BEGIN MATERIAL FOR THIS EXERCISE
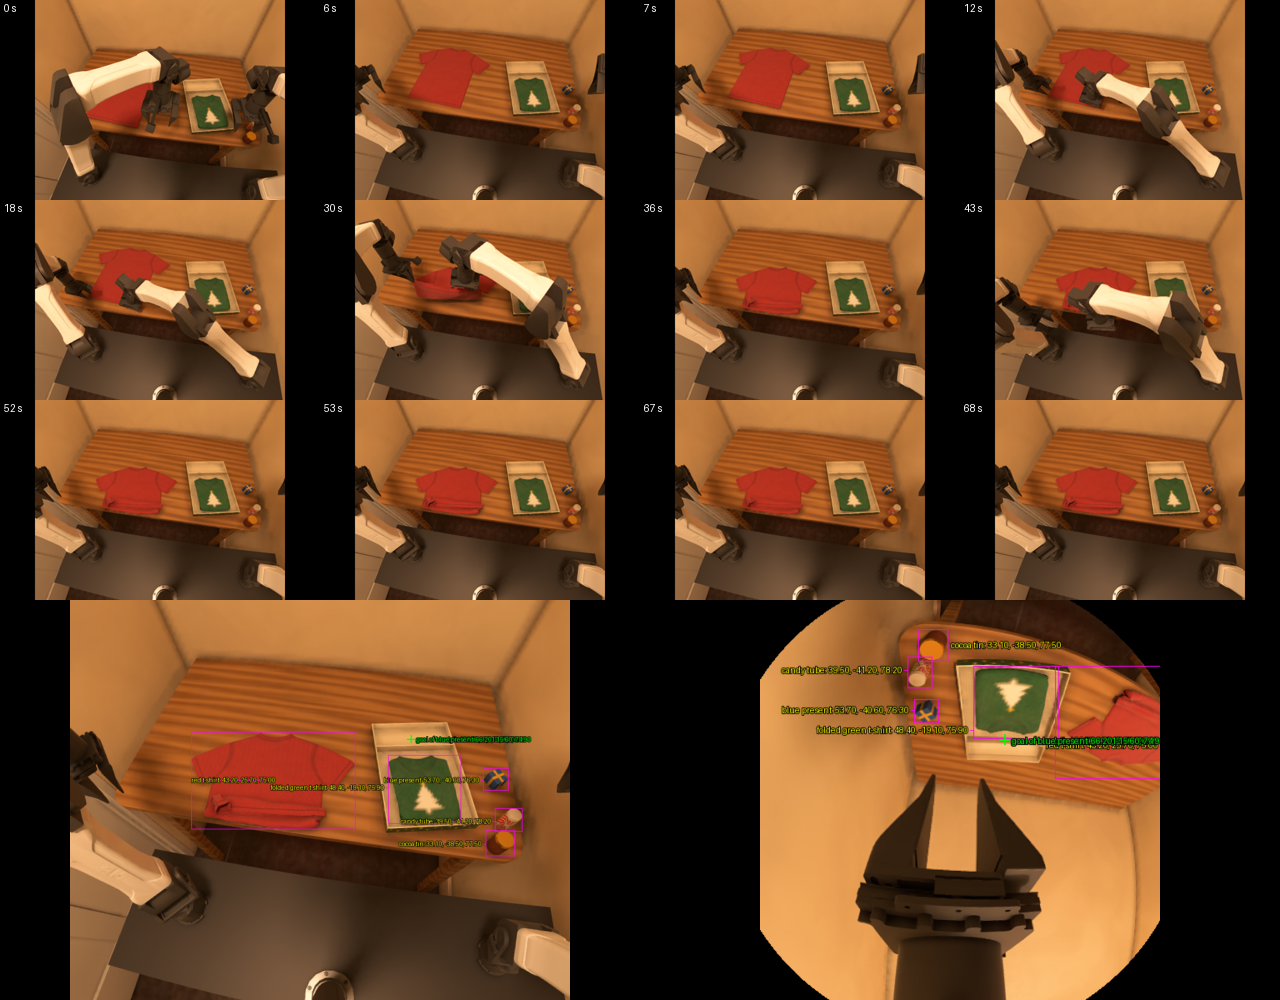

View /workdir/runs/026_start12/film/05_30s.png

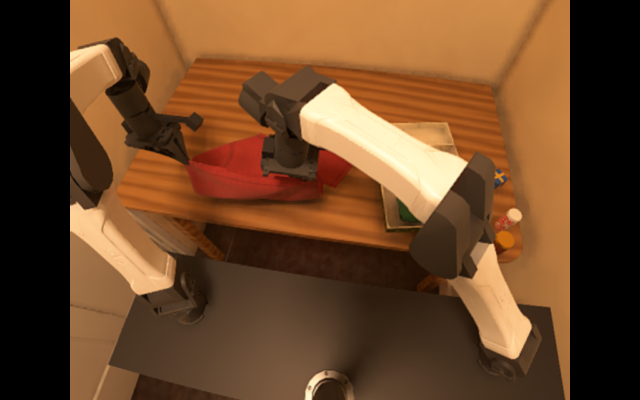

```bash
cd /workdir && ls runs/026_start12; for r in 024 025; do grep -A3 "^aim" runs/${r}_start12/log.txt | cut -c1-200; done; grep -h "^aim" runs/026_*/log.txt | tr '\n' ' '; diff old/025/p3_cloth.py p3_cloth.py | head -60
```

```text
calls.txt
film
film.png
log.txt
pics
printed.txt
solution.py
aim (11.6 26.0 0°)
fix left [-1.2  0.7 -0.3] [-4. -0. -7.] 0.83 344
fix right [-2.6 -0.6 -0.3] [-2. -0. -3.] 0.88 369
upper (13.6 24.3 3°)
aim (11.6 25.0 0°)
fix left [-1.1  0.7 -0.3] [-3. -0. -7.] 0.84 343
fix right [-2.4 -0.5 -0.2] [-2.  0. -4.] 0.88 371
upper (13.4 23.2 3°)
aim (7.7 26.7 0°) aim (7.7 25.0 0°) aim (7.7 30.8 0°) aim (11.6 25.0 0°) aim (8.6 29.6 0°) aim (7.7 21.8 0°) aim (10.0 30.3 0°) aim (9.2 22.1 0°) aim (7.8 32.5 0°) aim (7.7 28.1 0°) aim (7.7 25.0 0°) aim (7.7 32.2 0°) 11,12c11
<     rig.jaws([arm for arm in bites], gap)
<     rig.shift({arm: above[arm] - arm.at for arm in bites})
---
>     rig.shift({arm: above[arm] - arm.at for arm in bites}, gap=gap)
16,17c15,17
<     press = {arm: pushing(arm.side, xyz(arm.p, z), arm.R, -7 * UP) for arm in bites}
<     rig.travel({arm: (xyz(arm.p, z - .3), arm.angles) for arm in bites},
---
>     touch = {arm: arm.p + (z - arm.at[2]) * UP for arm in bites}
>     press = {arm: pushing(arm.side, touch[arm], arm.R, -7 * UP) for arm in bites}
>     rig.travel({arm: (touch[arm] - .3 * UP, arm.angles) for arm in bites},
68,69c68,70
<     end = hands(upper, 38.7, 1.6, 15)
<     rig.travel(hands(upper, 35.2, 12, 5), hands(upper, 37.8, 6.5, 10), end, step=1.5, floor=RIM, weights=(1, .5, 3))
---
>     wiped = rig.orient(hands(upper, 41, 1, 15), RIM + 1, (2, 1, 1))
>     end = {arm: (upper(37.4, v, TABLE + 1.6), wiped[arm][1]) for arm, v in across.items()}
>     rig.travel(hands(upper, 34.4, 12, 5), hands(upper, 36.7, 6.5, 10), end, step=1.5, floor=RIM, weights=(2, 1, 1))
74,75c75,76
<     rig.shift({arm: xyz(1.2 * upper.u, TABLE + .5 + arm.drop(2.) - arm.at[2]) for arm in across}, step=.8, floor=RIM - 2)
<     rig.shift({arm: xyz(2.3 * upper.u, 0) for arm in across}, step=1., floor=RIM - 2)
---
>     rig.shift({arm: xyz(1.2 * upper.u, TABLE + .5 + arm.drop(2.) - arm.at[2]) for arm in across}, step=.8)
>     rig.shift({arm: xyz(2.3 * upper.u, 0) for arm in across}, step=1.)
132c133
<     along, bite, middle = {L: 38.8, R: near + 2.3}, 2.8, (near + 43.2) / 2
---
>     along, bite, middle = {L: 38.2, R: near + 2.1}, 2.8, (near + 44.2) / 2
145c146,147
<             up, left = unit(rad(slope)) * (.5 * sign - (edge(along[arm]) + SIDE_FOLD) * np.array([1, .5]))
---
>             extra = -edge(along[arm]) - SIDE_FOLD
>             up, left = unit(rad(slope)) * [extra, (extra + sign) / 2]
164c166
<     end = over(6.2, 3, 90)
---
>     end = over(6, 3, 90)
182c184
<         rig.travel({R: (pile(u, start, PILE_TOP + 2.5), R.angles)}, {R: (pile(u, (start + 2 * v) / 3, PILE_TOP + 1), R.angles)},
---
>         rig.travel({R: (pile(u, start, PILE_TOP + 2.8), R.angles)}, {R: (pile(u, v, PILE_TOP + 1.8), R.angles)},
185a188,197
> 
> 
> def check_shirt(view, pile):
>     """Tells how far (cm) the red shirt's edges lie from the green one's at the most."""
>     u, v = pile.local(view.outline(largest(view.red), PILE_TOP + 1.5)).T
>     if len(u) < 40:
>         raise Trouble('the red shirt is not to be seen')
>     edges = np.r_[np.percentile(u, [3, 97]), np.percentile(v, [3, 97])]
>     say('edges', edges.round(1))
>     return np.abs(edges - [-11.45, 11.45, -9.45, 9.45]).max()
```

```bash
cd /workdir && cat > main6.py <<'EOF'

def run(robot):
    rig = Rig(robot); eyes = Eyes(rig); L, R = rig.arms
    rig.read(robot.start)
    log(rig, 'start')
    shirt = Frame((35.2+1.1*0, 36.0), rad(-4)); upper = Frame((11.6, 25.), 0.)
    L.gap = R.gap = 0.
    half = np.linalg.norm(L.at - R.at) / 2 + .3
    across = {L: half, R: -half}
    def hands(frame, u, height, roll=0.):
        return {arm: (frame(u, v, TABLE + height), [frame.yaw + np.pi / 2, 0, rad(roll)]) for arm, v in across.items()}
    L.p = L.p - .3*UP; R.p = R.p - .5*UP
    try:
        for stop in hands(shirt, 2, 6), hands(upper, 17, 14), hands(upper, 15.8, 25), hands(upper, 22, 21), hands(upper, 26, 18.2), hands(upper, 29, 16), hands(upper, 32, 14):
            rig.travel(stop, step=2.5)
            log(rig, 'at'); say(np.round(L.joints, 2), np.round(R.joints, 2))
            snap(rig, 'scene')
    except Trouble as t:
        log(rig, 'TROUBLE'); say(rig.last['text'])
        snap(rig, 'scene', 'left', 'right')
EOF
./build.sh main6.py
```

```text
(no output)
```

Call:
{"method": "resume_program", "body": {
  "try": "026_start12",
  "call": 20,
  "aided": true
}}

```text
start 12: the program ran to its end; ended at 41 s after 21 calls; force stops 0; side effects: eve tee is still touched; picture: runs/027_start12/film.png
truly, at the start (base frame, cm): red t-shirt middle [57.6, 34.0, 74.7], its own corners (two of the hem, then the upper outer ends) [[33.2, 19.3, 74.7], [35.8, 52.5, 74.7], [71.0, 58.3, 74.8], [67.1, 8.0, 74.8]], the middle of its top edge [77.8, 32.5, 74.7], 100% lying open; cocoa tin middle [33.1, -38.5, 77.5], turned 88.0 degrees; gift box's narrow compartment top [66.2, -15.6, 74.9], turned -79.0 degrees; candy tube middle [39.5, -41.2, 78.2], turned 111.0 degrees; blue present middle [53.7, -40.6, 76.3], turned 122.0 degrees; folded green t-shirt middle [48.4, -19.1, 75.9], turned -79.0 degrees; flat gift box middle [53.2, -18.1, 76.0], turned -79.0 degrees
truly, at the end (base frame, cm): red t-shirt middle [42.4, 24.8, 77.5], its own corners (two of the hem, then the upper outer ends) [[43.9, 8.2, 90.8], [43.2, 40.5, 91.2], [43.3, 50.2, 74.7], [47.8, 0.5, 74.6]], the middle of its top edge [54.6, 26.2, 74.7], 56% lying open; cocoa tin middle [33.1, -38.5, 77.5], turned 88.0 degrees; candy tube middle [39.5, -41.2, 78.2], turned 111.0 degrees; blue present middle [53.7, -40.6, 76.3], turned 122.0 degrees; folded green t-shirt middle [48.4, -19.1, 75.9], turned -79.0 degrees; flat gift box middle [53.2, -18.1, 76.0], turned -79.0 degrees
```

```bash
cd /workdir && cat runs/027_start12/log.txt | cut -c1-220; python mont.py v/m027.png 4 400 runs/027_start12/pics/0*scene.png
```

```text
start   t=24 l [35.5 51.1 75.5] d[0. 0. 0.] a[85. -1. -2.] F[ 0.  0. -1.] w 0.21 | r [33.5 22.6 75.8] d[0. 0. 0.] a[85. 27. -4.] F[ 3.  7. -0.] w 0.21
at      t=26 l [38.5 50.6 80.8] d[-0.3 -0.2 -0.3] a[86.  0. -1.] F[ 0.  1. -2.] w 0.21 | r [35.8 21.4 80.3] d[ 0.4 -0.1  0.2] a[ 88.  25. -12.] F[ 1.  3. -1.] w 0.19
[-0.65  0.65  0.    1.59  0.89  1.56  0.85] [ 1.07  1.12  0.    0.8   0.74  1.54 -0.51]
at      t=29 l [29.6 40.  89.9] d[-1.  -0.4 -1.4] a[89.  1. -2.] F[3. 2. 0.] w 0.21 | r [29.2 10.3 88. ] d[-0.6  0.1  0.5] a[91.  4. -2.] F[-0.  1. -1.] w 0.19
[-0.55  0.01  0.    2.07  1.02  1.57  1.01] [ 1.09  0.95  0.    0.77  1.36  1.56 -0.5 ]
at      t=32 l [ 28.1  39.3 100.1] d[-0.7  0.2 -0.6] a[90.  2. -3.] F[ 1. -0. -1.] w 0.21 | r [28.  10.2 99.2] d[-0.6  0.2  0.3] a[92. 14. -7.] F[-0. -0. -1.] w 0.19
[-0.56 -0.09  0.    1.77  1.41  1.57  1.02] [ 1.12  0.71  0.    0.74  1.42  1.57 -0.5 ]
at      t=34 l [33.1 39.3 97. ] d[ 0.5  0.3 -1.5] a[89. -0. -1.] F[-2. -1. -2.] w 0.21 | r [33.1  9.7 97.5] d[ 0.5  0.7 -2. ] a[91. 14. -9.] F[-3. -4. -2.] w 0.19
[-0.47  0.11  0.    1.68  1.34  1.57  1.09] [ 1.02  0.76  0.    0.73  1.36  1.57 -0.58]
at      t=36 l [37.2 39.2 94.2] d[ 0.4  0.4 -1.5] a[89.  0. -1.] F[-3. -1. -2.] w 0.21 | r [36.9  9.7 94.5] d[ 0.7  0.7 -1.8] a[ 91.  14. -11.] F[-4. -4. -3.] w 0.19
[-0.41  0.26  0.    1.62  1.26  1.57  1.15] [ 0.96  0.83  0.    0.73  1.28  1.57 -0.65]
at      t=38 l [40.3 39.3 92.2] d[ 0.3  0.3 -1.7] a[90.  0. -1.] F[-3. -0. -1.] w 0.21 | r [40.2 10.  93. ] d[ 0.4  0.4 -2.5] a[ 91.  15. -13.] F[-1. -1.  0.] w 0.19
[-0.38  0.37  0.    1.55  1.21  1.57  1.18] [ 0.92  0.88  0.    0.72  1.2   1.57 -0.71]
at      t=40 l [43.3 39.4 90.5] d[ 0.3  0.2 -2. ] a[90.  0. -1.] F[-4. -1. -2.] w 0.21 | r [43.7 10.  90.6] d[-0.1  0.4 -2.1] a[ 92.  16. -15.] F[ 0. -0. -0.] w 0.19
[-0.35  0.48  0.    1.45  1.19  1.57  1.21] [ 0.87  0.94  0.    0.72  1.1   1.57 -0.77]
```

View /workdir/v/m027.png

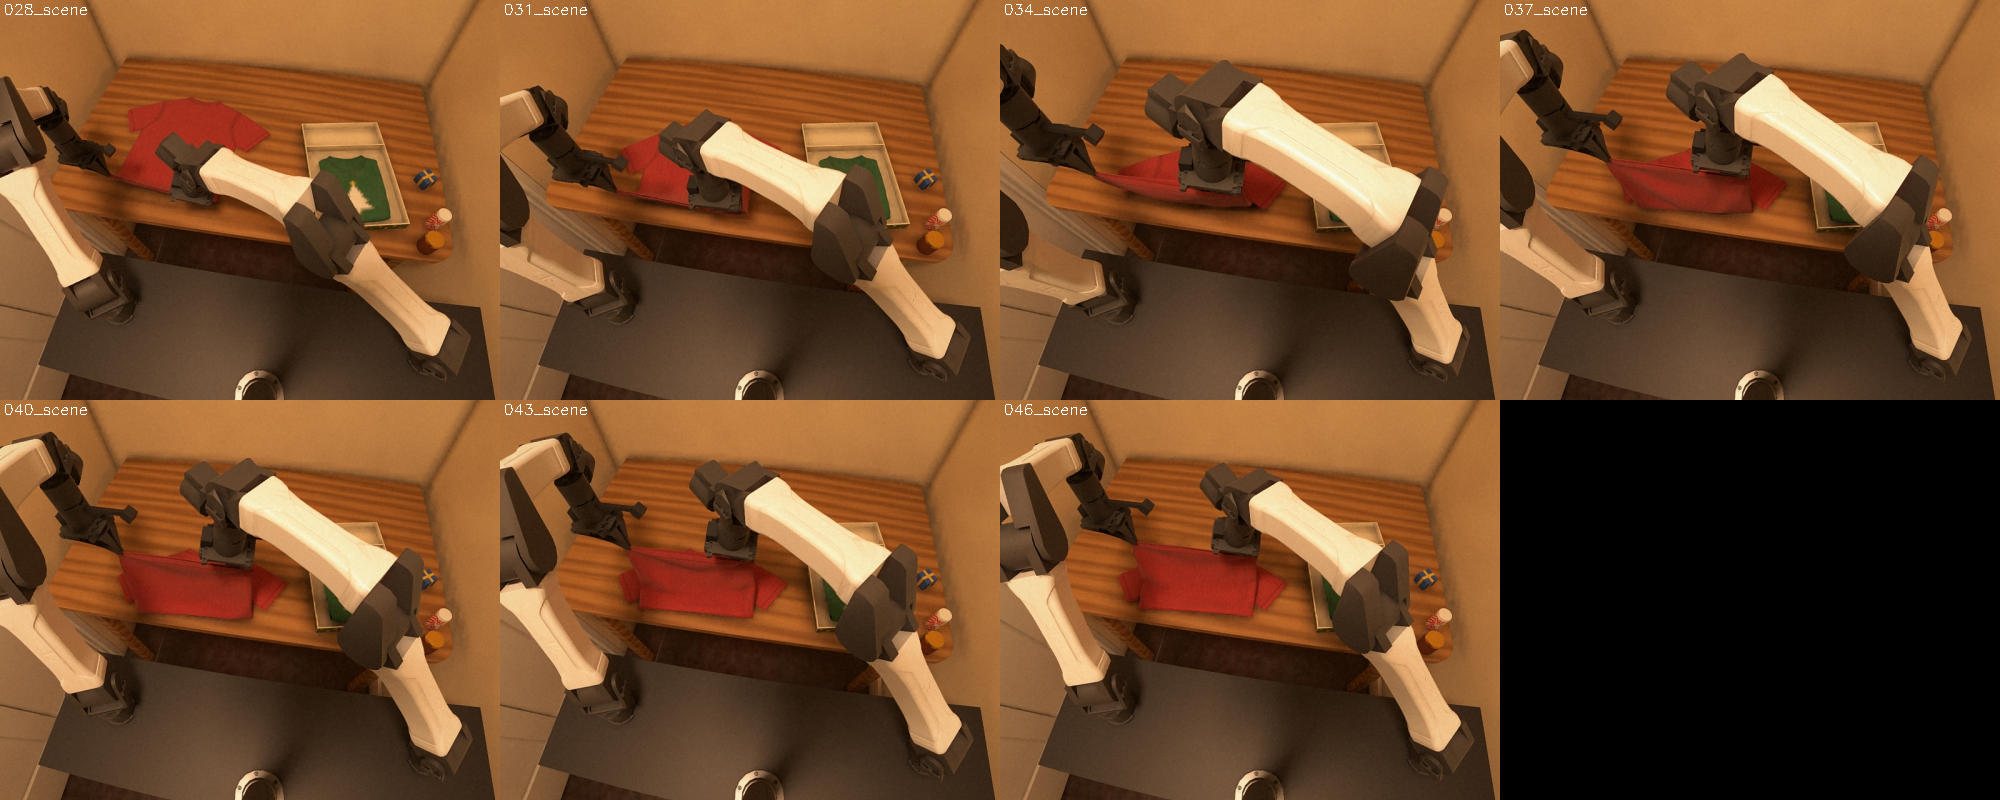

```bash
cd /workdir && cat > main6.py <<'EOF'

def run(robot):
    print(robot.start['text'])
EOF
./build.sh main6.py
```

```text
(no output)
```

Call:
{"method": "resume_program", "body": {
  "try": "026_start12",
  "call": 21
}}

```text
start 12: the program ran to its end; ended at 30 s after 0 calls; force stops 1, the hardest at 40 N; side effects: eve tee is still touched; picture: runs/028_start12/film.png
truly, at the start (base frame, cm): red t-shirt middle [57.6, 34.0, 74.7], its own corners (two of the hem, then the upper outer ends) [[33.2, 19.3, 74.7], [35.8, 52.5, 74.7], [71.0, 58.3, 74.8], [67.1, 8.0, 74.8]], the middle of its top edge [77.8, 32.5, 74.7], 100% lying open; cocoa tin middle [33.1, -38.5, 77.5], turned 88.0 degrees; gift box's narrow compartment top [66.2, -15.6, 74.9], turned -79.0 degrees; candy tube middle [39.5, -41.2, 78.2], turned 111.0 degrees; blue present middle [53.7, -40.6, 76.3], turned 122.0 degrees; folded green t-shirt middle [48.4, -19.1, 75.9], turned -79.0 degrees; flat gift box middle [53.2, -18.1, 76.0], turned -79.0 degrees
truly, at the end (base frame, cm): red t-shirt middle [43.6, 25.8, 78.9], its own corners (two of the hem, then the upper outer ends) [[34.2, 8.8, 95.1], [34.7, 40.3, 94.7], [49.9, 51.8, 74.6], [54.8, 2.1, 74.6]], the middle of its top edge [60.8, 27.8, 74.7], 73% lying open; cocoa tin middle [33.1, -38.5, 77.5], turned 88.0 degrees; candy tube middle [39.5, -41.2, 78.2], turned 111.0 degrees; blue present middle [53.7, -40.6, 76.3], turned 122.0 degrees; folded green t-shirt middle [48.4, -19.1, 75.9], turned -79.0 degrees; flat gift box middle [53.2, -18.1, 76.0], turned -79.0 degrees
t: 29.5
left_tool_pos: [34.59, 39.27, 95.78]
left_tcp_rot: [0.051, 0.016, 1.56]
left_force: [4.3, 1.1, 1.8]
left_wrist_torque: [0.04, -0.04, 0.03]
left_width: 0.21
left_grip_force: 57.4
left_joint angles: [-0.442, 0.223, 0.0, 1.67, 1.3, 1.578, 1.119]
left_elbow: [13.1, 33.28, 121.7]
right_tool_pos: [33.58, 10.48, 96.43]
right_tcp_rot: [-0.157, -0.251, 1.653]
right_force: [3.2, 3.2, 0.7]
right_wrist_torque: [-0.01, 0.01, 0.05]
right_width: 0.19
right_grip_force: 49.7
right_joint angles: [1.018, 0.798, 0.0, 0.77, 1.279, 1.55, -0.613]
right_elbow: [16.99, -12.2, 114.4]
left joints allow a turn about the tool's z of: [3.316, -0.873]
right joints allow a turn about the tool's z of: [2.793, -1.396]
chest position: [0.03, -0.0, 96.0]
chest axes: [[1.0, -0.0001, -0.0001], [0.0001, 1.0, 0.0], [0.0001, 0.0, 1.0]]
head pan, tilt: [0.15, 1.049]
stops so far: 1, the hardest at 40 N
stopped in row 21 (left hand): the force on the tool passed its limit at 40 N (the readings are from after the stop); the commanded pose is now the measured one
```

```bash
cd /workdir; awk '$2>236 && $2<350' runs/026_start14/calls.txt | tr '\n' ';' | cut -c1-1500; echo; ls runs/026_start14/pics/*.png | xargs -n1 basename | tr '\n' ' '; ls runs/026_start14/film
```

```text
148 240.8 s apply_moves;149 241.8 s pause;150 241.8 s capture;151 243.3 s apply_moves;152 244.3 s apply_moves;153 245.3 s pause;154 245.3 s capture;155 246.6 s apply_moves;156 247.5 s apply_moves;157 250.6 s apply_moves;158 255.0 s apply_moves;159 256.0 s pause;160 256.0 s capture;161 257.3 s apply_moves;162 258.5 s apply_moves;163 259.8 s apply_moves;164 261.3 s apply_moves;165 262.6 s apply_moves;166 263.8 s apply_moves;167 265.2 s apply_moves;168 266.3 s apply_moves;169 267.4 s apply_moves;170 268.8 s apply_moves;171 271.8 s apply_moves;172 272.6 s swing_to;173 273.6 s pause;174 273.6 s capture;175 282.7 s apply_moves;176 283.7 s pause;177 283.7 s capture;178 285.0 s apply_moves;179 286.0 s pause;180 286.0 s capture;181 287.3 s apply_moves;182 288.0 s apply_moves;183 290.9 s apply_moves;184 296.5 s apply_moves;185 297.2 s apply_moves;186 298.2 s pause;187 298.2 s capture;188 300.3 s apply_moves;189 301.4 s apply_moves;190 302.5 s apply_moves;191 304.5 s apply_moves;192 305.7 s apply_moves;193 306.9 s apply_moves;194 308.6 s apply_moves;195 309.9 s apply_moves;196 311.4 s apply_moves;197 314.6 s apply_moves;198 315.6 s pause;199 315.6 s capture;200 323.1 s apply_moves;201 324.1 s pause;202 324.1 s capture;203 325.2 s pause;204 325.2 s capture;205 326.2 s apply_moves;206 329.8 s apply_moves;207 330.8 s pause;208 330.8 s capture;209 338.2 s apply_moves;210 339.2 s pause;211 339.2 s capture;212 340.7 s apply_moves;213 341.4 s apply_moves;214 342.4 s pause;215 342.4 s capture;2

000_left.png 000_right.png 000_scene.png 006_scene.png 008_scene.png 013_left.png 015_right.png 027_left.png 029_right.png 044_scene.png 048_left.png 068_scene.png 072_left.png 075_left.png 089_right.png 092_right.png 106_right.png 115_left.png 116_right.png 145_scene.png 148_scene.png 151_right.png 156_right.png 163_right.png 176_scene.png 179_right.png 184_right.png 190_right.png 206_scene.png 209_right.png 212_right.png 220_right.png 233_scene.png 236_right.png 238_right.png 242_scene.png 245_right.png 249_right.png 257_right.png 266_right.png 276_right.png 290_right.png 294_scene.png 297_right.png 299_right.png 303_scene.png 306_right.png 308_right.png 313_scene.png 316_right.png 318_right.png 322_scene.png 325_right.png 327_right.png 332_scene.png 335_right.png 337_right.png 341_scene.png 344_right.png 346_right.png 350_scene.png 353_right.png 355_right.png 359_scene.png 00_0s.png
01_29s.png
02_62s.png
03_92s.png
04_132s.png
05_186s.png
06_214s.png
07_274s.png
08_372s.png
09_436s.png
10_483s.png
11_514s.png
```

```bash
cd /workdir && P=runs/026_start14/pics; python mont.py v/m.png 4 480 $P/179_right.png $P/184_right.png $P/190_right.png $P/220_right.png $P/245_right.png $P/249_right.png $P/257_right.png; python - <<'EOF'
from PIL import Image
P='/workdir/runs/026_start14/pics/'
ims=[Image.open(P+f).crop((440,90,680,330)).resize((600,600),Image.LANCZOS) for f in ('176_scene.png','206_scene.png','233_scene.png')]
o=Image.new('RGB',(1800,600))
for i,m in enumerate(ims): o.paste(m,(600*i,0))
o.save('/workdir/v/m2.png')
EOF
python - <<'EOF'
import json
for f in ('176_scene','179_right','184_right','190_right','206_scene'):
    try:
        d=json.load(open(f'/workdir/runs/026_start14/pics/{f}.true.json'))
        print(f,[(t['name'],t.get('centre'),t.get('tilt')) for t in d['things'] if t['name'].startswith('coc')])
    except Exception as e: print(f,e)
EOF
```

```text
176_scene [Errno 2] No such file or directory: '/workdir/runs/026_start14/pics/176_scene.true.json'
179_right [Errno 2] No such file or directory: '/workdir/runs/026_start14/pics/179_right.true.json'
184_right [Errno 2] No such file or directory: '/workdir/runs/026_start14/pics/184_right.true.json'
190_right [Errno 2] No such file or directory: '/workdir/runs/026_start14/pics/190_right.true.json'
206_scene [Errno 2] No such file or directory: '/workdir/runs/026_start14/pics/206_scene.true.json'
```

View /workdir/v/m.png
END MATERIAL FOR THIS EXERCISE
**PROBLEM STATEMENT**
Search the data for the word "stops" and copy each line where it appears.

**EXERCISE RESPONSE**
start 12: the program ran to its end; ended at 41 s after 21 calls; force stops 0; side effects: eve tee is still touched; picture: runs/027_start12/film.png
start 12: the program ran to its end; ended at 30 s after 0 calls; force stops 1, the hardest at 40 N; side effects: eve tee is still touched; picture: runs/028_start12/film.png
stops so far: 1, the hardest at 40 N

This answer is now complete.